Vertical growth or territorial expansion: Catalonia's dilemma to avoid housing collapse
A study warns about the bottleneck in urban regeneration due to its costs and slowness
BarcelonaThe bursting of the housing bubble in 2008 left a housing surplus in Catalonia: there were too many empty apartments and unfinished houses. This surplus compensated for the lack of new construction until 2013. Since then, housing production has consistently fallen short of new construction, resulting in a chronic deficit. Furthermore, Catalonia has been at the bottom of the list in Spain for private housing production for twelve years, despite being one of the regions with the highest population growth. Now, this shortfall, which largely explains the current housing crisis, is beginning to reverse, but Catalonia still produces far fewer homes—almost 14,000 per year—than its estimated net increase until 2037—around 25,000 per year—according to the 2010 Sectoral Territorial Plan.
Furthermore, this reality now clashes with the urban planning model that emerged after the housing bubble, which focuses on generating housing through urban regeneration—that is, building within urban land. The goal of all this is to generate sufficient and adequate housing without damaging, from a sustainability perspective, a scarce resource like land. But it is a slow, costly process with several bottlenecks. A hypothetical case would be transforming a city block with four low-rise buildings, a workshop, and a parking lot, for example. This would likely require demolishing buildings and constructing new ones, which would involve reaching agreements with various property owners—those of the apartments, the workshop, and the parking lot—relocating and compensating the residents, and carrying out numerous procedures and processes.

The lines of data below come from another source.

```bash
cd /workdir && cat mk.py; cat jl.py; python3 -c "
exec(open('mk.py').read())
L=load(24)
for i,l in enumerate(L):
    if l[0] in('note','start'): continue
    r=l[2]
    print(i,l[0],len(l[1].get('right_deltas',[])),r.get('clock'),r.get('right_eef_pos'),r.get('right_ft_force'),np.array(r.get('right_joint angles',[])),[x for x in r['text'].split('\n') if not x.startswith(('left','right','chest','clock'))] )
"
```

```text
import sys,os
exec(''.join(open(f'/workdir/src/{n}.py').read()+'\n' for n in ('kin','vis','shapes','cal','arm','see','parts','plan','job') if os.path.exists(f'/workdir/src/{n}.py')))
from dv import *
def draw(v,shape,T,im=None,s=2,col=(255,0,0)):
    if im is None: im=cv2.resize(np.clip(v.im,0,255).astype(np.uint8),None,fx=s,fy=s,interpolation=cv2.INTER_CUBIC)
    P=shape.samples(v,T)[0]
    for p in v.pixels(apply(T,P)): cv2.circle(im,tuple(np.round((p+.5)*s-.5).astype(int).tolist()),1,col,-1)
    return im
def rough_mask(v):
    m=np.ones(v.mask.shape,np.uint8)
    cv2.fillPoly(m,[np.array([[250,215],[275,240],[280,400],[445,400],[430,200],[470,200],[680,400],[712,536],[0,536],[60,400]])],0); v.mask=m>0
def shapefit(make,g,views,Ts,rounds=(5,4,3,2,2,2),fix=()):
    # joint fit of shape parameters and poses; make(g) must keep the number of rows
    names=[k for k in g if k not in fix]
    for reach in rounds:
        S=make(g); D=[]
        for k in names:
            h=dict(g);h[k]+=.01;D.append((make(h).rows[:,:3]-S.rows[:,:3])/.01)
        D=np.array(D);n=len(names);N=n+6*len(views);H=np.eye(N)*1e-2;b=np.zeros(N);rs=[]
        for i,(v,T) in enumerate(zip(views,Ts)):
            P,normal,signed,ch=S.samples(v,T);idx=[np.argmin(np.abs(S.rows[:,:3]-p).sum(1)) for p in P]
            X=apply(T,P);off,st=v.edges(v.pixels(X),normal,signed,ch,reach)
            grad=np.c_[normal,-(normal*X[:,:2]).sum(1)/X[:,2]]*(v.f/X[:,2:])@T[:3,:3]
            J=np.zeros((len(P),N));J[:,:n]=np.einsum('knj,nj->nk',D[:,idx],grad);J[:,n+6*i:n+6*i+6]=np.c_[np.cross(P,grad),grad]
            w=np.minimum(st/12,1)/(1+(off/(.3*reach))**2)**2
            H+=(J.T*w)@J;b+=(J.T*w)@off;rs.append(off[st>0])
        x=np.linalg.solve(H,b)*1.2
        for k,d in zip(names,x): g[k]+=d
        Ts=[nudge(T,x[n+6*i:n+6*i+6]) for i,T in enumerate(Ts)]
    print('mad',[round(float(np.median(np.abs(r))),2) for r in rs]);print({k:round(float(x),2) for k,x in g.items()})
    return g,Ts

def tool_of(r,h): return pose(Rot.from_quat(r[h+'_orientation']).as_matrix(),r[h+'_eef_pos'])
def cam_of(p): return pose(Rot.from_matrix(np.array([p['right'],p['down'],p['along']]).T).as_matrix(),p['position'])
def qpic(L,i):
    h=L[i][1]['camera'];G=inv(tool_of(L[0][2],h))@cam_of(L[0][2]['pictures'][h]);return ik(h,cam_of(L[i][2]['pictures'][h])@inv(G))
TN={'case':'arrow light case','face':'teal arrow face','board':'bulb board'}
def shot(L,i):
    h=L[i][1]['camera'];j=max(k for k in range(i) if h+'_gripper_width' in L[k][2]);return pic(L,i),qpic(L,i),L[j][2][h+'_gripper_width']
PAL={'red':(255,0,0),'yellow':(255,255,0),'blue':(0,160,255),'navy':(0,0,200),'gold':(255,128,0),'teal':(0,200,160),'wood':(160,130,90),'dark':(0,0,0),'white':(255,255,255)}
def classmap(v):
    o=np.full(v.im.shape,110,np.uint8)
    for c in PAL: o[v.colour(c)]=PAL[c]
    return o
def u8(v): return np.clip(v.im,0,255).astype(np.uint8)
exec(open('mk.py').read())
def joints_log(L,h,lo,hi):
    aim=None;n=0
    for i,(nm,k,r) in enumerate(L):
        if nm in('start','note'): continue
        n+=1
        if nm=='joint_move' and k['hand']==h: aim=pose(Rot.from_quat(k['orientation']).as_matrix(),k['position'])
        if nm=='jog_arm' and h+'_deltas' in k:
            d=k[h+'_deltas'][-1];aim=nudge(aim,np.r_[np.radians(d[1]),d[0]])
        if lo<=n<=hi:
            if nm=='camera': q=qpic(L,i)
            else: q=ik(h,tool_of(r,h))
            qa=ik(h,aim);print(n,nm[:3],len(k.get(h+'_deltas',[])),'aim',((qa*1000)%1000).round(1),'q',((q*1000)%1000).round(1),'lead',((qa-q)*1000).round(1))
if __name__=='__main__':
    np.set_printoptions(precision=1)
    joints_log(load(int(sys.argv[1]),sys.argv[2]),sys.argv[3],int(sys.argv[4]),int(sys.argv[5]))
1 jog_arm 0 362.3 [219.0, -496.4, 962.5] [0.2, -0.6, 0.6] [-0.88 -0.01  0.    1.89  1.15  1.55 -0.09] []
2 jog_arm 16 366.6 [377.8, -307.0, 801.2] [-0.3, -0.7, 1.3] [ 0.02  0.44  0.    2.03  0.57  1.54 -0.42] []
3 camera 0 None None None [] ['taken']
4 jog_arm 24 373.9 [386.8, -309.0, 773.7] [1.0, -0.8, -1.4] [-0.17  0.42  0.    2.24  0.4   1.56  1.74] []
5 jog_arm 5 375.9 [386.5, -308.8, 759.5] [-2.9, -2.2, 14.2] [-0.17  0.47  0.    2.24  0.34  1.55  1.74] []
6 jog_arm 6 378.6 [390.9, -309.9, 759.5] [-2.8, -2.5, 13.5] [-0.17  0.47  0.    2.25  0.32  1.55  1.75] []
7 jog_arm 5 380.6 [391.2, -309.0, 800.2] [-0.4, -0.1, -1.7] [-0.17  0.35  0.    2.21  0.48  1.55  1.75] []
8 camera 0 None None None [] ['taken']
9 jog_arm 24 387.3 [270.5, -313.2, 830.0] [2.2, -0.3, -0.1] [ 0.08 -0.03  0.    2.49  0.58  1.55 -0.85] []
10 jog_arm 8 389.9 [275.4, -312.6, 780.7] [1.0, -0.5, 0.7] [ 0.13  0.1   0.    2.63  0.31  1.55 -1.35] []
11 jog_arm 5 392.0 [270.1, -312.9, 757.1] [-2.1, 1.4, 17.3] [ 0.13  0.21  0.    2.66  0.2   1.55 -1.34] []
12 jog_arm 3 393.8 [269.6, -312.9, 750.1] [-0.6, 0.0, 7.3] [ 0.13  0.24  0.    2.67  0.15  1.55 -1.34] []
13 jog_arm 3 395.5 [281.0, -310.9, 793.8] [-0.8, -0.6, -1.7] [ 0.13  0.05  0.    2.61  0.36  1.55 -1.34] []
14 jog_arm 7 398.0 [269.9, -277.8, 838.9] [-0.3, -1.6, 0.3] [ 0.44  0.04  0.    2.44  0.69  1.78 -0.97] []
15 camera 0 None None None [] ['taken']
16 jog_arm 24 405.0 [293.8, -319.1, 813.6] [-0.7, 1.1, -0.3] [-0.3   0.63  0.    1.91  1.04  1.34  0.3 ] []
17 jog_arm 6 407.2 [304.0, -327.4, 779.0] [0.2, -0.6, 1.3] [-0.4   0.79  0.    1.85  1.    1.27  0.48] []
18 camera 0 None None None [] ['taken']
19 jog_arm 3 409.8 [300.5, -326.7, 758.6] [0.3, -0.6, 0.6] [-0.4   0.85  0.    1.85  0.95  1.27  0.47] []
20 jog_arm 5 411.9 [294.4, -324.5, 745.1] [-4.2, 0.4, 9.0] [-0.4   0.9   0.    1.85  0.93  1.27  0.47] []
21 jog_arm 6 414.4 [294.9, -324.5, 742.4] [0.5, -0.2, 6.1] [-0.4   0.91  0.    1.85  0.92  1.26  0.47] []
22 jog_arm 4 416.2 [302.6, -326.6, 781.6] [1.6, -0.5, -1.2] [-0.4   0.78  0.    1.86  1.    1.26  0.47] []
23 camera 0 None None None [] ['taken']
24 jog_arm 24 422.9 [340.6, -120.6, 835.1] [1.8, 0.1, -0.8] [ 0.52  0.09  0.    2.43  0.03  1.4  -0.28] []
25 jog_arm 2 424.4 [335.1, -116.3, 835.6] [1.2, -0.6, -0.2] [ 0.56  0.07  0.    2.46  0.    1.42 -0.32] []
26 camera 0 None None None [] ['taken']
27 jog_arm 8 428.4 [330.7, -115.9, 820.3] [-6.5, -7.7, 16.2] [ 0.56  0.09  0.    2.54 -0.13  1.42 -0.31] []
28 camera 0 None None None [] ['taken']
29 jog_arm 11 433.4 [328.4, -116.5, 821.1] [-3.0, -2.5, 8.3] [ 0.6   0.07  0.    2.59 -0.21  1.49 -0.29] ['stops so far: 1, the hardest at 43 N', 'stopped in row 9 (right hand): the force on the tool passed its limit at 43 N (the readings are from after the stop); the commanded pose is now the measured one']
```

The bottleneck of the POUMs
This is one of the conclusions of the eighth policy brief Published by the Housing and Future Business Chair at Pompeu Fabra University (UPF) and the Association of Developers and Builders of Catalonia (APCE), the report, authored by Agustí Jover, Miquel Morell, and Marc Gras, highlights Catalonia's housing deficit and, in particular, the difficulties presented by urban planning, which, for sustainability reasons, tends to concentrate housing potential in urban areas. However, public initiative is limited (18% of areas), and most of the transformation falls to the private sector. In fact, this sustainable urbanism has been implemented through Municipal Urban Development Plans (POUMs), and the authors of the study have now analyzed nine new-generation plans—approved between 2009 and 2023—belonging to medium-sized cities. At an aggregate level, 55% of the country's housing potential lies in urban land (UL) areas and 45% in areas of limited developable land (UDL), but the costs of urban development in urban land (UL) are between 1.46 and 1.83 times higher than those of expansion in sprawl (UDL). All of this leads the authors to question the public commitment.
"We are creating a model where we want everything without an efficient instrumental framework," says Jover. "The message of the policy brief "If the future of addressing the chronic housing deficit involves generating housing on urban land, beyond densification, then we must innovate with new tools," agrees Miquell Morell, who advocates for instruments that overcome property fragmentation and reduce costs. "Growing vertically is a good idea. It's not being considered. We're at a point where we have a serious problem, and we must address it. The debate on densification and vertical growth of the urban fabric must be addressed at all costs," adds Jover. In fact, while a developable land sector (DLS) can generate, on average, about 368 homes, urban renewal projects operate with what the authors call a "large small," which on average can generate 9 (4) 368 DLS.
Densify or urbanize
However, the report warns that "simply looking at the urban fabric is not enough" to solve the housing deficit, since the scale of the surgical intervention required in the consolidated city lacks the impact offered by new expansion areas. According to the data collected, areas designated for development are much more likely to be developed than those on urban land, which often remain stuck for decades in the Urban Development Plan (POUM) documents.
"Both things have to be done simultaneously; it's very difficult without public leadership, without an active administration," explains architect and former director of Incasòl, Maria Sisternas, to ARA. She advocates for empowering urban planning departments and revitalizing municipal public housing developers. "The idea that people need to stay is based on the fact that in London, a city with low-rise buildings, very accustomed to Victorian houses, one in seven new homes is in buildings of more than twenty stories. This is what is happening in Europe," she concludes.
"The responsibility lies with the municipalities; nobody wants to be the first to increase density. Either we occupy more land or we look to the sky. I don't want to be misunderstood: growth is possible without 25-story skyscrapers. The authorities must accept this. There is resistance from towns that have had many tall buildings," he says, adding that the debate isn't just about housing. "Mobility is key. I don't know how long it's been since an infrastructure plan was implemented in that country," he says.